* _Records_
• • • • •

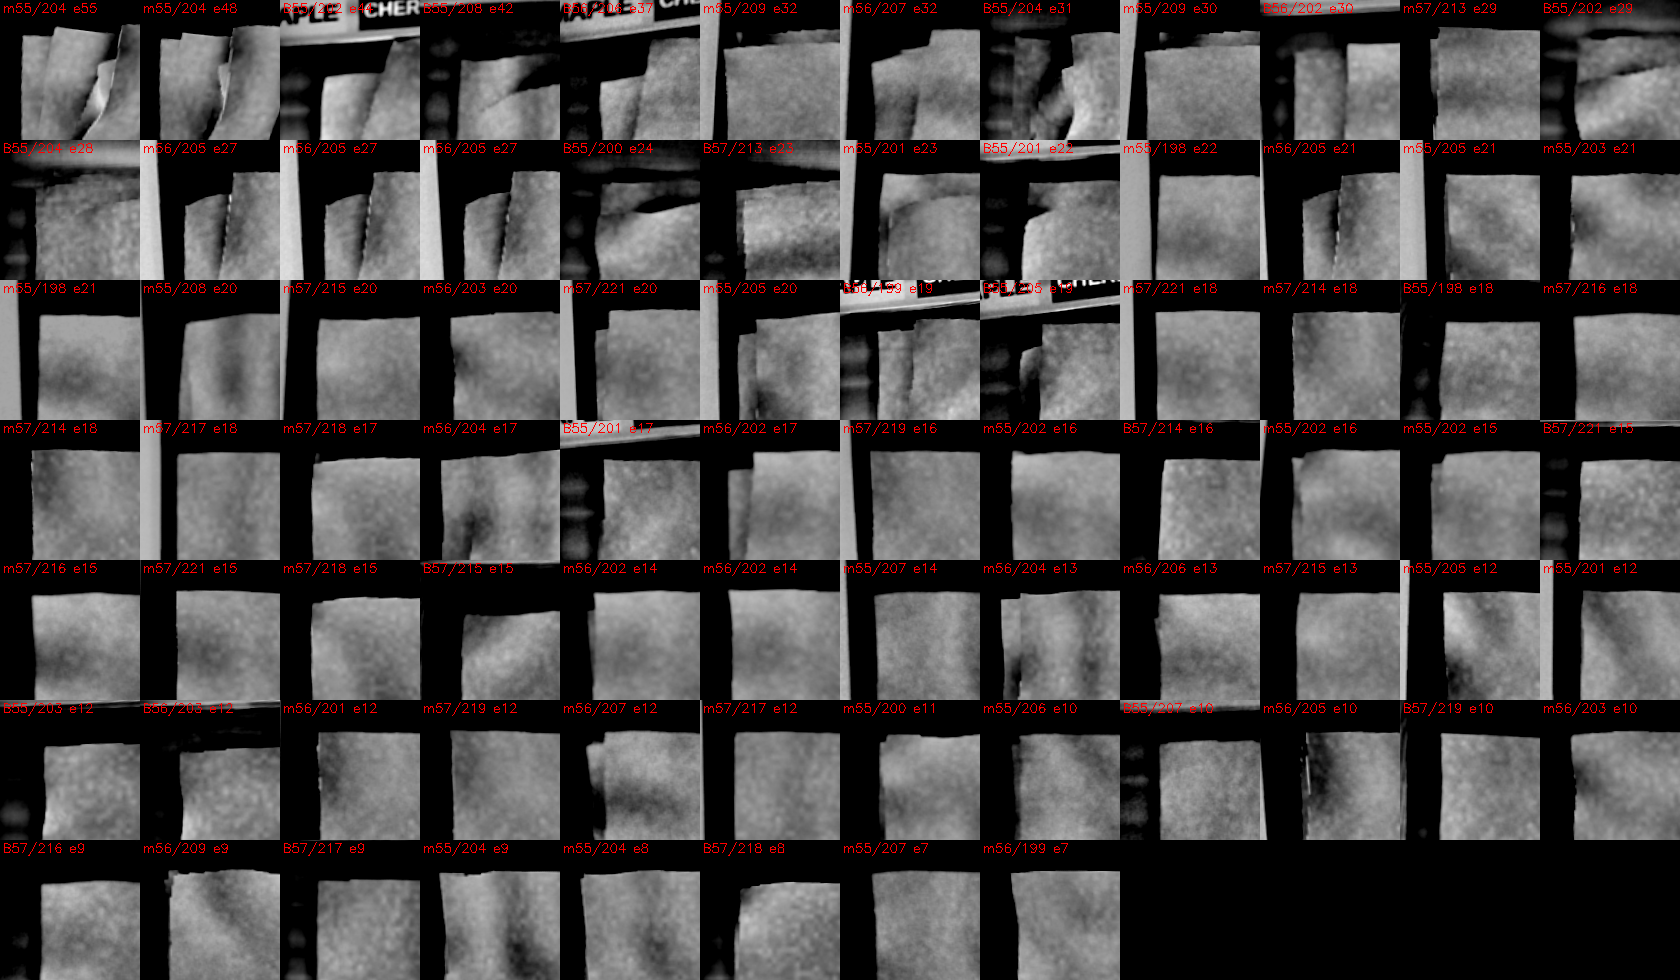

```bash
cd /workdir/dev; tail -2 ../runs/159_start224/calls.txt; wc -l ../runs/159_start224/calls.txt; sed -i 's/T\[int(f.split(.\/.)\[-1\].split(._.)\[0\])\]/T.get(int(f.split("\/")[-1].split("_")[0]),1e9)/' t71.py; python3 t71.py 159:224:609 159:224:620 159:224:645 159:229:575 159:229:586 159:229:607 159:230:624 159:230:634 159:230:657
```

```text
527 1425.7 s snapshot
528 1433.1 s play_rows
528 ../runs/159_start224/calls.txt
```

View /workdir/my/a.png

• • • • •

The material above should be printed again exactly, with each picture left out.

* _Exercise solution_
```bash
cd /workdir/dev; tail -2 ../runs/159_start224/calls.txt; wc -l ../runs/159_start224/calls.txt; sed -i 's/T\[int(f.split(.\/.)\[-1\].split(._.)\[0\])\]/T.get(int(f.split("\/")[-1].split("_")[0]),1e9)/' t71.py; python3 t71.py 159:224:609 159:224:620 159:224:645 159:229:575 159:229:586 159:229:607 159:230:624 159:230:634 159:230:657
```

```text
527 1425.7 s snapshot
528 1433.1 s play_rows
528 ../runs/159_start224/calls.txt
```

View /workdir/my/a.png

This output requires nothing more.